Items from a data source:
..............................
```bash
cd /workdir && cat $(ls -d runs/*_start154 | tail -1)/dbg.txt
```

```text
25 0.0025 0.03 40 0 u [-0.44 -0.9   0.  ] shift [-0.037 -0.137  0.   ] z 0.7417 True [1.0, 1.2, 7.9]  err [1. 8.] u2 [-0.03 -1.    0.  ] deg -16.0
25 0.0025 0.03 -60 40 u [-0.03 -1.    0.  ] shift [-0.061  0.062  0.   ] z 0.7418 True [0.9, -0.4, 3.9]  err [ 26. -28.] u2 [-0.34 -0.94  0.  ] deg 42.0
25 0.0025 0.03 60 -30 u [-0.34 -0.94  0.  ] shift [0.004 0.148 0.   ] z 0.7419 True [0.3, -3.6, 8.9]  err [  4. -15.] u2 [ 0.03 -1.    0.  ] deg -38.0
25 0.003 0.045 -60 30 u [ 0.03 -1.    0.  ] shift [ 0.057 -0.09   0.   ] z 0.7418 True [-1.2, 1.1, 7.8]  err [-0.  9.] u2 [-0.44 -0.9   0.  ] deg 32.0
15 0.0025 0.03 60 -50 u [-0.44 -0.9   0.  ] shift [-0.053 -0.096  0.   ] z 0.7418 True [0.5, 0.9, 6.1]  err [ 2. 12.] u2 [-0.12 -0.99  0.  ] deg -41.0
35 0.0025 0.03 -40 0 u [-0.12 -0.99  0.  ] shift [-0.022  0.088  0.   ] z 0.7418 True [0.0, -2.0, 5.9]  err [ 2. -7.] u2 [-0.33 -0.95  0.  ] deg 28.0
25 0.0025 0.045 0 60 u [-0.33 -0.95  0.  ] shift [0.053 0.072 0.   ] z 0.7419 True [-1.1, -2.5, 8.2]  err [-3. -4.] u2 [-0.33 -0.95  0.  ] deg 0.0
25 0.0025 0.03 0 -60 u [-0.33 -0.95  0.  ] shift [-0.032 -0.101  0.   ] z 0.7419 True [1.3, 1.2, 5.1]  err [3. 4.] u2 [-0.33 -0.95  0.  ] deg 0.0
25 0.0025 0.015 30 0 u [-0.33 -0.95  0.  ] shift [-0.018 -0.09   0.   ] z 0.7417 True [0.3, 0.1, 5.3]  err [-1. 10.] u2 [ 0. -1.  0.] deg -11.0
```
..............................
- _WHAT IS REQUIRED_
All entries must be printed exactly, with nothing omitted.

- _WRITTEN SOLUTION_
```bash
cd /workdir && cat $(ls -d runs/*_start154 | tail -1)/dbg.txt
```

```text
25 0.0025 0.03 40 0 u [-0.44 -0.9   0.  ] shift [-0.037 -0.137  0.   ] z 0.7417 True [1.0, 1.2, 7.9]  err [1. 8.] u2 [-0.03 -1.    0.  ] deg -16.0
25 0.0025 0.03 -60 40 u [-0.03 -1.    0.  ] shift [-0.061  0.062  0.   ] z 0.7418 True [0.9, -0.4, 3.9]  err [ 26. -28.] u2 [-0.34 -0.94  0.  ] deg 42.0
25 0.0025 0.03 60 -30 u [-0.34 -0.94  0.  ] shift [0.004 0.148 0.   ] z 0.7419 True [0.3, -3.6, 8.9]  err [  4. -15.] u2 [ 0.03 -1.    0.  ] deg -38.0
25 0.003 0.045 -60 30 u [ 0.03 -1.    0.  ] shift [ 0.057 -0.09   0.   ] z 0.7418 True [-1.2, 1.1, 7.8]  err [-0.  9.] u2 [-0.44 -0.9   0.  ] deg 32.0
15 0.0025 0.03 60 -50 u [-0.44 -0.9   0.  ] shift [-0.053 -0.096  0.   ] z 0.7418 True [0.5, 0.9, 6.1]  err [ 2. 12.] u2 [-0.12 -0.99  0.  ] deg -41.0
35 0.0025 0.03 -40 0 u [-0.12 -0.99  0.  ] shift [-0.022  0.088  0.   ] z 0.7418 True [0.0, -2.0, 5.9]  err [ 2. -7.] u2 [-0.33 -0.95  0.  ] deg 28.0
25 0.0025 0.045 0 60 u [-0.33 -0.95  0.  ] shift [0.053 0.072 0.   ] z 0.7419 True [-1.1, -2.5, 8.2]  err [-3. -4.] u2 [-0.33 -0.95  0.  ] deg 0.0
25 0.0025 0.03 0 -60 u [-0.33 -0.95  0.  ] shift [-0.032 -0.101  0.   ] z 0.7419 True [1.3, 1.2, 5.1]  err [3. 4.] u2 [-0.33 -0.95  0.  ] deg 0.0
25 0.0025 0.015 30 0 u [-0.33 -0.95  0.  ] shift [-0.018 -0.09   0.   ] z 0.7417 True [0.3, 0.1, 5.3]  err [-1. 10.] u2 [ 0. -1.  0.] deg -11.0
```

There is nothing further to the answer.